El análisis metapoético del propio lenguaje deja paso a un referente, con el que, si no es para realizar una sátira de cualquier intento de elevación, los poemas pocas veces adquieren dimensiones metafísicas: “¡Ay escolasticismo/ dame más/ de lo mismo!”

Estos fragmentos también se construyen internamente, bajo los engranajes nada lógicos del diálogo, y es incontrolable lo que puede suceder cuando dos personas —emisores; o mejor aún: dos focos de emisión— se ponen a hablar pero no se comprenden, sea por lo que sea: “Carezco de tus virtudes, amor.”, o mucho peor cuando se encuentran al borde de la separación, y por tanto de la anulación de ese mismo diálogo y ya sólo resta preguntarse “qué hago yo aquí contigo, conviviendo”. Desconocemos por qué la comunicación a veces se entrecorta, como si no hubiera cobertura, y fueran insalvables esos vaivenes, pero sí sabemos qué puede llevar a que se corte del todo, radicalmente: no el hecho de que uno hable y otro escuche, que no es diálogo sino la base del monólogo, retomando la cita de Diderot, o de que los dos hablen, remedando la cita, sino el hecho de que sea imposible establecer el silencio como punto de unión o acuerdo. Si la dialogía nos enseña algo es que existen también momentos y situaciones en que es imposible acercarnos al otro, en que a veces es imposible entenderse y hay que callarse, replegarse, reflexionar sobre lo que uno aporta al diálogo, más que exigir lo que el otro debería aportar. En cualquier caso las claves o constantes durante estas páginas, se repliegan sobre cierto optimismo comunicativo como única y posible salida a la incomunicación en la que se encuentran encerrados dos que no se escuchan y, peor, que no lo saben.

Primera cicatriz
de soledad, nudito,
vuelve a advertirme:
Estás equivocado.
Alguien te escucha. Habla.

Esta composición sumaria (lleva una suerte de título que reza Del griego Omphalós, es decir "ombligo") no sólo conecta con el oráculo délfico, por un lado, que dicta sus sentencias y que hay que asentir porque quieras o no lo que se pone en juego en el oráculo es tu destino, del que no se puede escapar, sino que, por otro, desde el punto de vista de nuestra propia vida y del diálogo insatisfactorio que nos rodea, con nosotros mismos y con los demás, hay que ponerla en relación con ese toma y daca que sacude el libro justamente en el acto de la comunicación en sí, justamente en ese acto en que nadie puede intervenir porque nadie puede dar ni quitar la palabra.

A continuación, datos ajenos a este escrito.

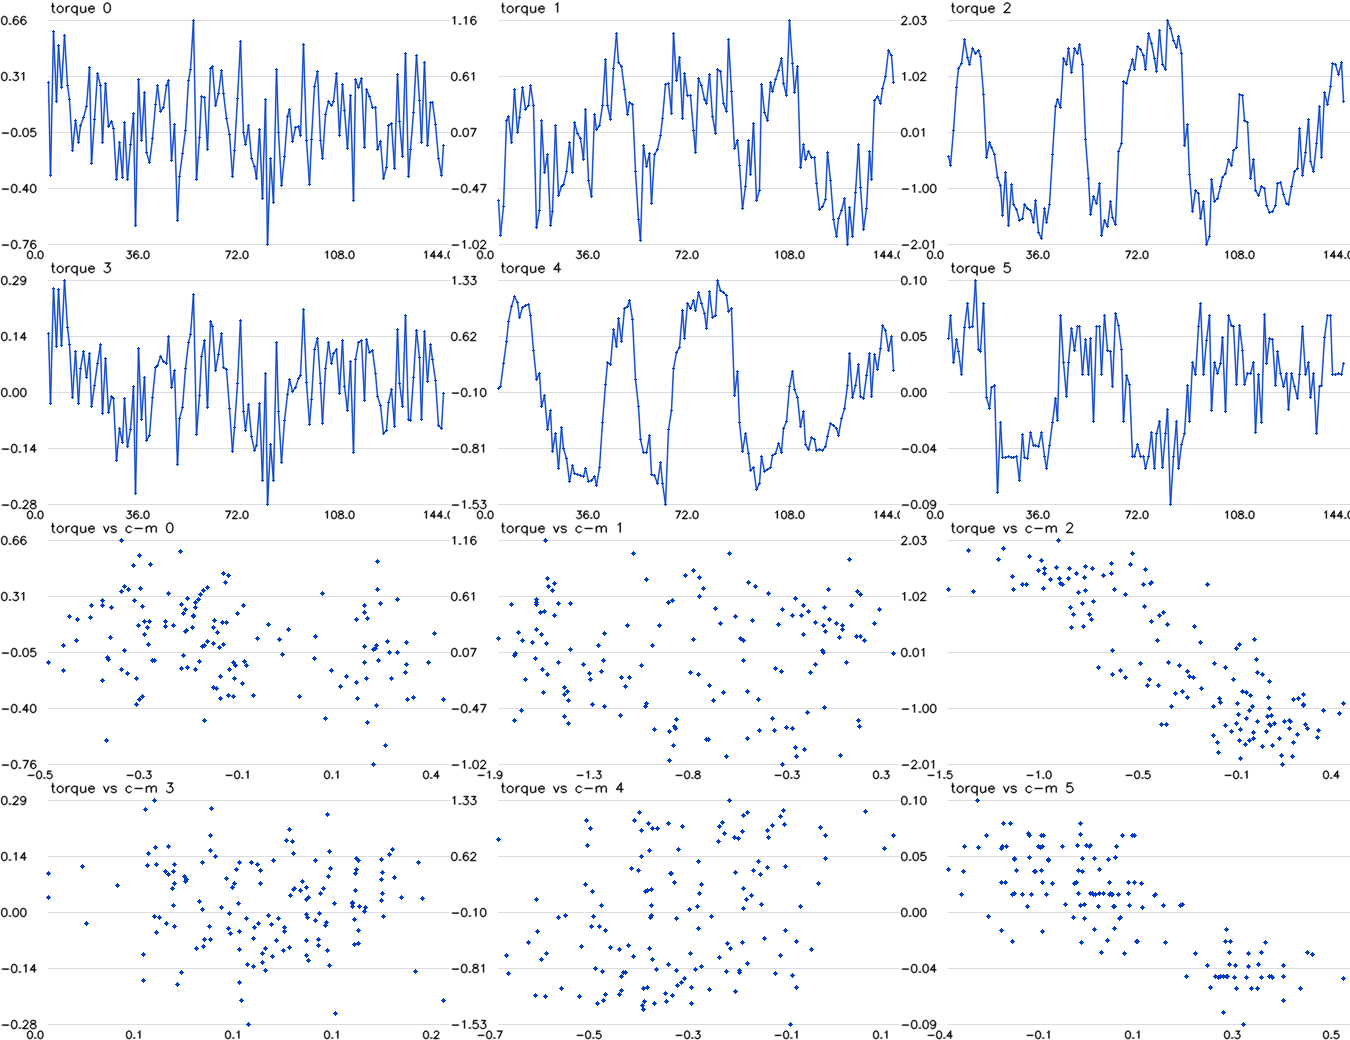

Ahí se halla ese límite de “el arco rilkeano” y la duda, la tensión del mismo poema que puede estallar, al confluir en una misma composición elementos heteróclitos que pretenden configurar un todo, esto es decir la última palabra. Aquí se evidencia que entre vida y literatura, aunque se puedan establecer mil elementos de unión, siempre se pueden observar, incluso a simple vista, aquellos otros detalles que las separan, porque la vida está abierta, y el poema o la obra, por el contrario, son algo cerrado. En el momento en que el narrador descubre el abismo que existe entre ambas dimensiones de la realidad, entre vida y literatura, se retrotrae, y asegura que “Me arrepiento de haber dicho sintéticas”. El diálogo interno del poema se encuentra pleno de sucesos e intersecciones, como la vida misma, y no existen situaciones monolíticas (“la alfombra de la causa”), ni personas monolíticas: “Afuera: el individuo./ En casa: un adjetivo para cada infierno.”

En el nosotros esparcido que aparece acá y allá, se contrasta ese confluir de dos voces que a veces, felizmente, se ponen de acuerdo, llegando a complementarse: “Nosotros no/ tenemos hogar. […]/ —Otro con tentaciones./ —Es el mismo.”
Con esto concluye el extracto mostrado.